只此一眼,我周身熱血涼透,手腳發軟,渾身打顫,鐵棍砰然落地。
222.
情事再痛,也不比冷硬兵器洞穿肺腑更痛。
一雙手撈進了血泊里。
“小初……別哭。”
我這才發現,他身上不止一處傷口,后腰染血浸透外衫,漸漸與胸前的血連成一片。
寧千重與他交手討不到好處,便要想盡方法去磋磨他的皮膚肌理。
一個被刺穿心肺的人,還有活路嗎?
我不知道。
他的血在變涼,竭力抬起渾身上下唯一沒沾著血的手指。
我聽不見他說了什么,渾渾噩噩地跪下|身。
“痛不痛?”
寧千重在我身上留下的傷口皆在明處,瞧著猙獰可怖,三師兄一抬眼便將傷處悉數籠進了眼里。
然他小腹上觸目驚心的血窟遠比我身上那些亂糟糟的血口子可怖百倍。
“不……”從我喉中擠出的聲音嘶啞難聽,我分明想說些什么,氣息卻一時半會穩不下來。
他慢慢松開握住太素劍的手,劍身墜地,錚鳴一響。
這一回,三師兄終于撫上了我的臉。
“好好活著。
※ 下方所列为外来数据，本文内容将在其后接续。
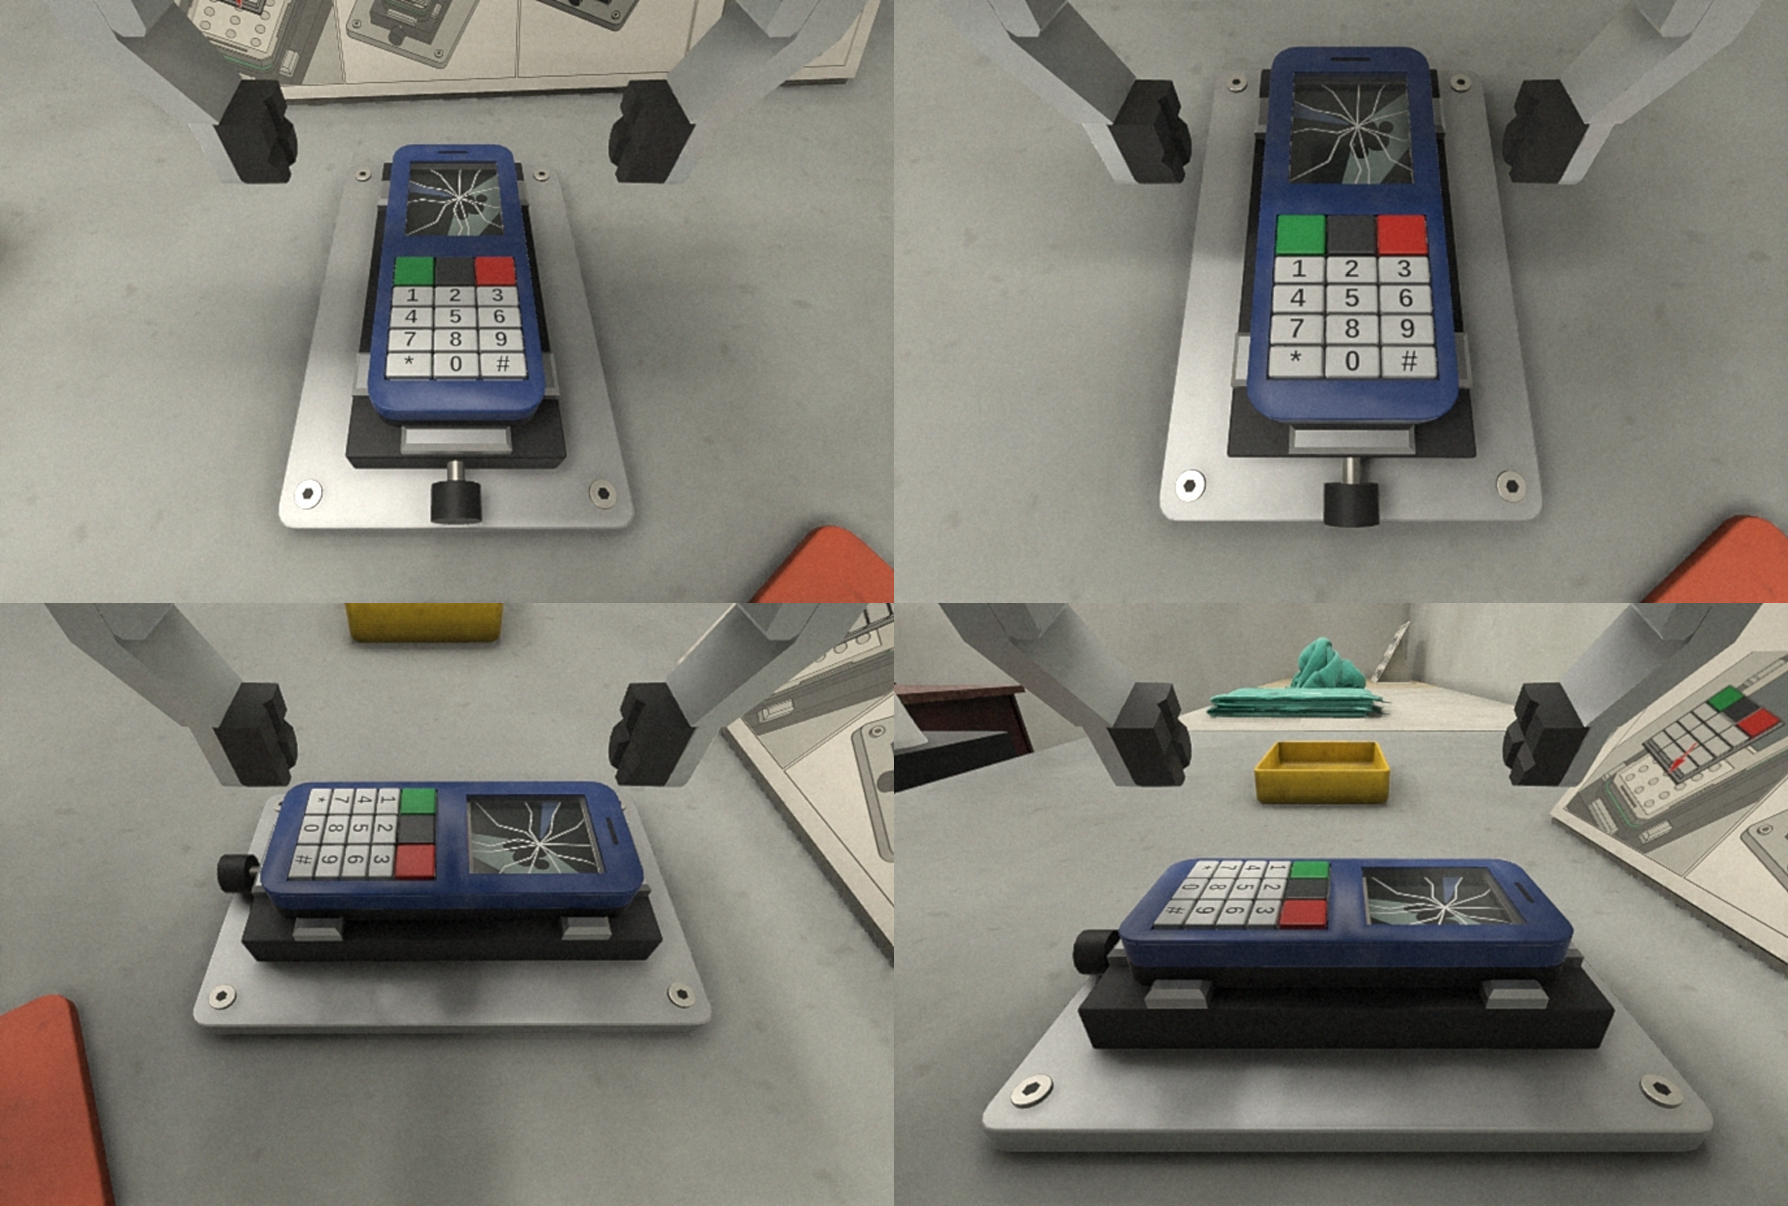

”
他說。
223.
我伏跪在地上,五感在空寂的石窟中敏銳至極。
寧千重。
我茫然地掃視四下,將太素劍負到身后,自石門而出,一眼望見緩緩蘇醒過來的寧千重。他搖搖晃晃爬起來,來不及運功,然袖中藏著的暗器蓄勢待發。
可惜他的銀針再無出袖的機會了。
劍鞘凌空飛出,重創寧千重雙膝,他支撐不住跌倒在地,捂住膝頭不計顏面地痛叫出聲。
我蹲下|身,單手擰斷了他的脖頸。
224.
回劍宗的路又長又遠,我不善騎馬,身上沒有一分銀錢,帶著三師兄,一步一步地往翠逢山走。